GUARDS at Australia’s detention center on Manus island are ordered to carry hooked knives.
The knives are used to cut ropes when asylum seekers try to hang themselves.
This is the harsh reality of Australia’s so-called Pacific Solution.
Here’s another reality – in one sleeping area in Foxtrot compound 122 men sleep in a steaming hot, darkened room with no air-conditioning.
Large, industrial fans are spaced unevenly between the beds, leaving little room for people to move.
And another reality: these are men – 1296 of them – living with the dark memories of the February 17 riot that claimed the life of 23-year-old Iranian man Reza Berati.
Broken window panes in the dining hall at Oscar compound, missing windows in Mike compound, bullet holes in a large white container exposing – like wounds – the rusted brown interior.

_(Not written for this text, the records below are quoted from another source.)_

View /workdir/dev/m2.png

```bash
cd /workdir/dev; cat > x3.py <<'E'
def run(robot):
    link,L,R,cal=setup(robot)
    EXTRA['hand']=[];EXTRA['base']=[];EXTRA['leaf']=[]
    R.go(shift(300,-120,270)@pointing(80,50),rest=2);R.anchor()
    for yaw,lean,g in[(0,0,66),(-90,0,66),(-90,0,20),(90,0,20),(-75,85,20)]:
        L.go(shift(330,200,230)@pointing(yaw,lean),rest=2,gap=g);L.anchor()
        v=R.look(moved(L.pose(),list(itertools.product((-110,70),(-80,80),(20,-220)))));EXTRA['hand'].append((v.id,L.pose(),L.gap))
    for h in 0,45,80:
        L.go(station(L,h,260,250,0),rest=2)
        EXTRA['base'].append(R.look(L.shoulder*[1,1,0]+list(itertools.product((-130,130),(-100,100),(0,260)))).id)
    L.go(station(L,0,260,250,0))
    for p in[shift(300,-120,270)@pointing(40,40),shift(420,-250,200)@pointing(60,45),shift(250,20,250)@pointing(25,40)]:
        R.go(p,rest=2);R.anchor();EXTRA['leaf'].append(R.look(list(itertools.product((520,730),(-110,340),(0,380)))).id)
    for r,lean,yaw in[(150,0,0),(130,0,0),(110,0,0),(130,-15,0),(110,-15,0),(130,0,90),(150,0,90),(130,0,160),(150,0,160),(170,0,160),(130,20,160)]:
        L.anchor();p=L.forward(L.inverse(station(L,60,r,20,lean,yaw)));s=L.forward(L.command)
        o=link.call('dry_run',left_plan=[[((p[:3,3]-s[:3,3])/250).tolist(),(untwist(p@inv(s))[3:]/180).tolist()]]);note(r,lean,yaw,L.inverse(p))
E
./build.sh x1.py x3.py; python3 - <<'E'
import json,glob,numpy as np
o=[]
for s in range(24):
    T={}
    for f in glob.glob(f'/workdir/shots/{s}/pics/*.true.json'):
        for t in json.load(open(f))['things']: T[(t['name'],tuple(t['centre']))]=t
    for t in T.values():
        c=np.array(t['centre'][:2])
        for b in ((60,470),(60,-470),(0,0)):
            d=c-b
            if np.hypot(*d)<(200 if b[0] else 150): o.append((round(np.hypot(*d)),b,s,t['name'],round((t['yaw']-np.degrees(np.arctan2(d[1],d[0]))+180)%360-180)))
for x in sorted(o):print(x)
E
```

“They hit him and he fell from here and they hit him till he died,” one asylum seeker said of Berati, pointing to a stairwell in Mike compound.
“They hit him in the head until he died.” Guards and immigration officials quickly moved us on.
On Friday, a select group of media organisations including AAP was permitted rare access to the centre by court order as part of a Papua New Guinea human rights inquiry into the treatment of asylum seekers.
We were not allowed to interview staff or detainees.
Men in Delta, Foxtrot and Oscar compounds held pictures of Berati.
“Please report this, we want freedom,” shouted one man, who gripped tightly onto the shoulder of this journalist.
“Please, we can’t sleep. We are scared all the time.”
Another became visibly upset. “Six months, seven months, eight months like this here,” he said.
“We have no (running) water, no safety.”
In Delta compound, media were shown filthy toilets with no running water, while in another compound there were broken showers.
This part of the facility is constructed on the remains of the old Manus Island detention centre, built so the Howard government could implement the first instalment of the Pacific Solution.
Tightly packed shipping containers in rows, each one sleeping four or five men.
Facing each other, the walkway between them is shielded from the heavy and frequent Manus rains by a metal roof.
Peering down, you can barely make out the faces of the men in the dark.
There are vast differences in the quality of the compounds.
While Delta and Foxtrot compounds are extremely run down, others are not.
Mike compound is made up of blazing white shipping containers stacked on top of each other. Each room sleeps four men.
In Oscar compound – made up of a dining hall and large marquee sleeping halls for up to 50 men – showers were broken.
In one of these sleeping halls the words, “you’ll never find a rainbow if you keep looking down”, are scrawled on a wall above one of the bunk beds.
The beds are spaced about a foot apart.
The court party was informed there are fewer tables in the dining halls since the riot, with none in one compound.
Next to Oscar compound, behind a large corrugated iron fence, is the mental health sleeping quarters.
Inside, a bearded man clutches his violently shaking right hand to his chest.
“I am from Syria, please I want freedom,” he said.
Next to Mike compound is “the green zone” where asylum seekers can make calls to their families at night.
But there’s nothing safe about it.
An asylum seeker points out a bullet hole in a metal support beam – another memory of February 17.
As the team of court officials and media walks between Oscar and Delta compounds, men hang against the fences and stare at us silently.
One group of about eight men stand with their faces pressed against the rusted metal.
To their right: a sign ordering guards to carry the hooked knives.